Старичка-профессора мы отыскали в двухместном реанимационном боксе. Он мирно посапывал и не проснулся, даже когда мы над ним склонились. Его сосед, пучеглазый хрыч, пробовал возмутиться нашим поздним вторжением, Маркофьев пригрозил, что устроит ему эвтаназию, и ворчун прикусил язык.

Маркофьев вытащил связку ключей и погремел ею над ухом спящего. Профессор встрепенулся.

— Что? Сколько времени? Откуда вы взялись, — сев на постели, бормотал он.

Маркофьев расплылся в улыбке.

— Привезли вам пожелания скорейшего выздоровления от первого лица нашей страны…

Профессор все еще плохо соображал — возможно, после сна, возможно, из-за недавнего наркоза.
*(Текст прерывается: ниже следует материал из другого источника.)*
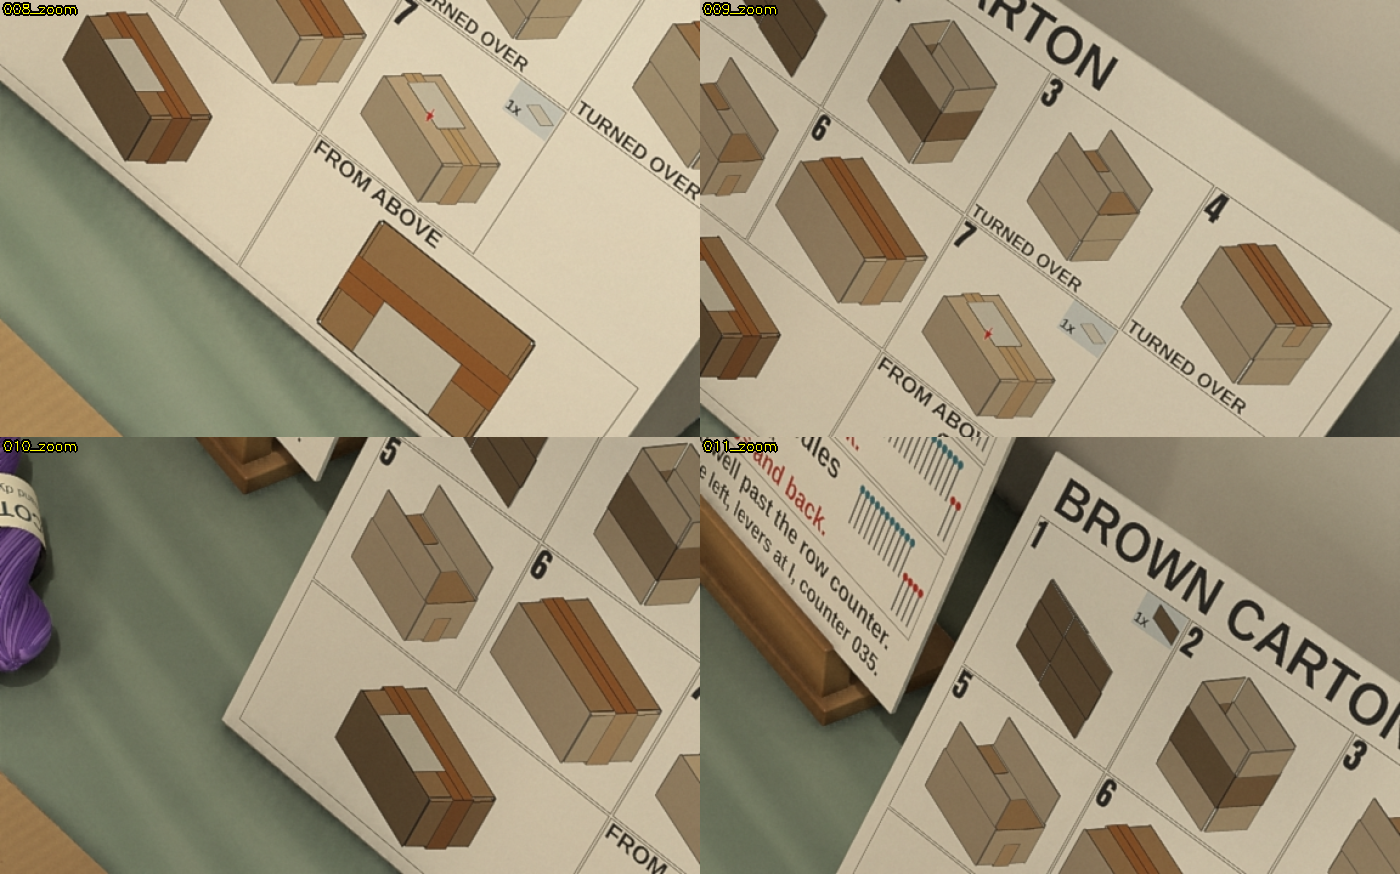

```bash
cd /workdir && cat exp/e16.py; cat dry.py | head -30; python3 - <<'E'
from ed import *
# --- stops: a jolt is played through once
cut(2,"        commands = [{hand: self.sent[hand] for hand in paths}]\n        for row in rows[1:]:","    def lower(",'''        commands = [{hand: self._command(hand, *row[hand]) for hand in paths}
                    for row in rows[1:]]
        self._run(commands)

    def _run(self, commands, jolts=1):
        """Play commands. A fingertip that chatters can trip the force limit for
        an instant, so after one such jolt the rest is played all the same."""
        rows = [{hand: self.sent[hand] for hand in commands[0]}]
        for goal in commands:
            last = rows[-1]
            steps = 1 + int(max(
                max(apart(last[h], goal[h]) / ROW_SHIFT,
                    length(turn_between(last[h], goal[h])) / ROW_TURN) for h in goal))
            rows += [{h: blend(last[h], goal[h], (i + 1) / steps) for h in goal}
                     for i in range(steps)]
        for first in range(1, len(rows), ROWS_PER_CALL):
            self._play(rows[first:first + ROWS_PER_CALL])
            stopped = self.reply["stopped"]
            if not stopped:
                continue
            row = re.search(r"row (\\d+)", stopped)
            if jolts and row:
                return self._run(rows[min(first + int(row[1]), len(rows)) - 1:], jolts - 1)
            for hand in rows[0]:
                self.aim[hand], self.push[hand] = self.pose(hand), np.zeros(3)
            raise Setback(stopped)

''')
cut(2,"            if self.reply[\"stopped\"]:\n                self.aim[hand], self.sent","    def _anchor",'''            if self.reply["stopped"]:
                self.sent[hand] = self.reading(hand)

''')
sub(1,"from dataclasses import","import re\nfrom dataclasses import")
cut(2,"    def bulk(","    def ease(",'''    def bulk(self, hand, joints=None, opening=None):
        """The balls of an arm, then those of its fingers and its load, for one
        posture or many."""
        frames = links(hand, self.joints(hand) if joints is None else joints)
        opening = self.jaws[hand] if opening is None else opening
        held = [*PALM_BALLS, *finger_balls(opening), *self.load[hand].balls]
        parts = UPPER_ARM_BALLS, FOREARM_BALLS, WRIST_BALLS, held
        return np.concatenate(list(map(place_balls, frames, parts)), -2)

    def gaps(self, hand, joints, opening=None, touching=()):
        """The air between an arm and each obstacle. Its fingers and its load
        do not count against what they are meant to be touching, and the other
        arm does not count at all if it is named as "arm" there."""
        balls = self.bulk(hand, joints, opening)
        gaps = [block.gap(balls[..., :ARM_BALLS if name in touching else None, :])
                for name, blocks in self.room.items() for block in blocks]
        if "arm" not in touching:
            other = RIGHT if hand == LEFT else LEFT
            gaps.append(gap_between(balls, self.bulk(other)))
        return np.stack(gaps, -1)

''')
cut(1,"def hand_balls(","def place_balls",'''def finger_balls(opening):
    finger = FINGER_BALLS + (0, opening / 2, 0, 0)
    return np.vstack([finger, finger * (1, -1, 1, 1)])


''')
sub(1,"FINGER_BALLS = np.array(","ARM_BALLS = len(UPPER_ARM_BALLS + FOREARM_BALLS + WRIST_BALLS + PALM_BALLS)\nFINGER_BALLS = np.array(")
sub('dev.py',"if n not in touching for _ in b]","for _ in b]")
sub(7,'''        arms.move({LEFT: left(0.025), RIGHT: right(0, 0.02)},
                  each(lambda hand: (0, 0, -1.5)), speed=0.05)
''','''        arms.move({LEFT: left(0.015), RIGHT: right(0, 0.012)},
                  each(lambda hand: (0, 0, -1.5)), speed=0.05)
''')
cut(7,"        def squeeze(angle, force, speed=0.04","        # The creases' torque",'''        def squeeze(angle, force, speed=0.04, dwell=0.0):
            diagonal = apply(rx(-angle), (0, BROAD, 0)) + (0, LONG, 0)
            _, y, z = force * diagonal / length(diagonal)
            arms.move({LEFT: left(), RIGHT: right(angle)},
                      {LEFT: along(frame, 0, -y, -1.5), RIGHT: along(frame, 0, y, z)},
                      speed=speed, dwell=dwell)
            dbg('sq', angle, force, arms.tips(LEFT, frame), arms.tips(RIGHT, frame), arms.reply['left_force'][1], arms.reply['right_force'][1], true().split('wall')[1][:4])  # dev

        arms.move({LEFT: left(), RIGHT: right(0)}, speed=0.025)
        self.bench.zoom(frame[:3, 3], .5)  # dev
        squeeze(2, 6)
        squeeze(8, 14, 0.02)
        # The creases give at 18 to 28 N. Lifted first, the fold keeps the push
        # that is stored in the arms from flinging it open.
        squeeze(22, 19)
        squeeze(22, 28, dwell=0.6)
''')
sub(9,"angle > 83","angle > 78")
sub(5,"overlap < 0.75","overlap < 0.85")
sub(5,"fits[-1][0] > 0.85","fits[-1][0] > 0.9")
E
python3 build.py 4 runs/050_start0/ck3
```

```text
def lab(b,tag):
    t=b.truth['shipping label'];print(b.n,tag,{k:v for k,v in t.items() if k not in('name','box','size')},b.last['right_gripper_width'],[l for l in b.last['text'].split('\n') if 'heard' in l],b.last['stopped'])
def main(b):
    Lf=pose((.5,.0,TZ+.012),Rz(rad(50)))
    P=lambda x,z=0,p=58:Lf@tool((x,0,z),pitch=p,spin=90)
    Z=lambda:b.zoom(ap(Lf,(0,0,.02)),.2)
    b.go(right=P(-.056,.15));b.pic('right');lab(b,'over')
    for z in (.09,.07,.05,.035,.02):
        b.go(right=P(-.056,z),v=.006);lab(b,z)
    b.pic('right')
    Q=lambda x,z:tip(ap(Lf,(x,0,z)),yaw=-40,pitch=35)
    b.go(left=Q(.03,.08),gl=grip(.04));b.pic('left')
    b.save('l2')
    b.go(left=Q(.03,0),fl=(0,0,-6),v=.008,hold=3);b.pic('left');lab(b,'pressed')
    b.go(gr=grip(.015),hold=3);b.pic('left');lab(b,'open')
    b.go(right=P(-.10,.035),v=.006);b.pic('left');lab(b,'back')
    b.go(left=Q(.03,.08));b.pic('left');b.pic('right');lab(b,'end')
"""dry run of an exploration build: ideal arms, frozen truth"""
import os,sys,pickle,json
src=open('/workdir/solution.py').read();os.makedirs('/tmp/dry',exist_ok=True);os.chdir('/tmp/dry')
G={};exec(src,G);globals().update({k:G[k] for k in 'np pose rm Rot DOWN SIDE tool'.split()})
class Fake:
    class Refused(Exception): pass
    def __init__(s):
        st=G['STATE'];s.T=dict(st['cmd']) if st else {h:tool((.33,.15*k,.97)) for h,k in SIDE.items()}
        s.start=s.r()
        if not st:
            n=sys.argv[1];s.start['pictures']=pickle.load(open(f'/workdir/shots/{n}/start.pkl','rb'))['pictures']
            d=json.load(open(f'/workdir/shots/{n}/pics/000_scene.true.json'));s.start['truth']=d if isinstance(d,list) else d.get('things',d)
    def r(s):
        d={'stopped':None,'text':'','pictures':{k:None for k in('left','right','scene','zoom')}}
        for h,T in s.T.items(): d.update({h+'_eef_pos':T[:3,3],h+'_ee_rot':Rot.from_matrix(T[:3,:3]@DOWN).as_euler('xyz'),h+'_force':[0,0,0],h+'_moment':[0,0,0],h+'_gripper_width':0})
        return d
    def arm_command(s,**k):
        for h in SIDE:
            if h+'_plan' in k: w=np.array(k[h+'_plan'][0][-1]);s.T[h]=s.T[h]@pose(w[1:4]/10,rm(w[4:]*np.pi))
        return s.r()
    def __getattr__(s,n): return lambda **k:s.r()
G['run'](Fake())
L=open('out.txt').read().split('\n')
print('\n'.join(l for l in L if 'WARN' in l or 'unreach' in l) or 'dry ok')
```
Свесил ноги, пытаясь нащупать ими тапочки.

— Что вы делаете! — ужаснулась медсестра. — Ему нельзя подниматься! Он неходячий!

Врач обессиленно прислонился к дверному косяку.

— Есть в вашем лечебном заведении спирт? — спросил эскулапа Маркофьев. И пояснил. — Ну, которым протирают иглы шприцов и прочие инструменты? Принесите граммов двести и три мензурки. Надо отметить встречу.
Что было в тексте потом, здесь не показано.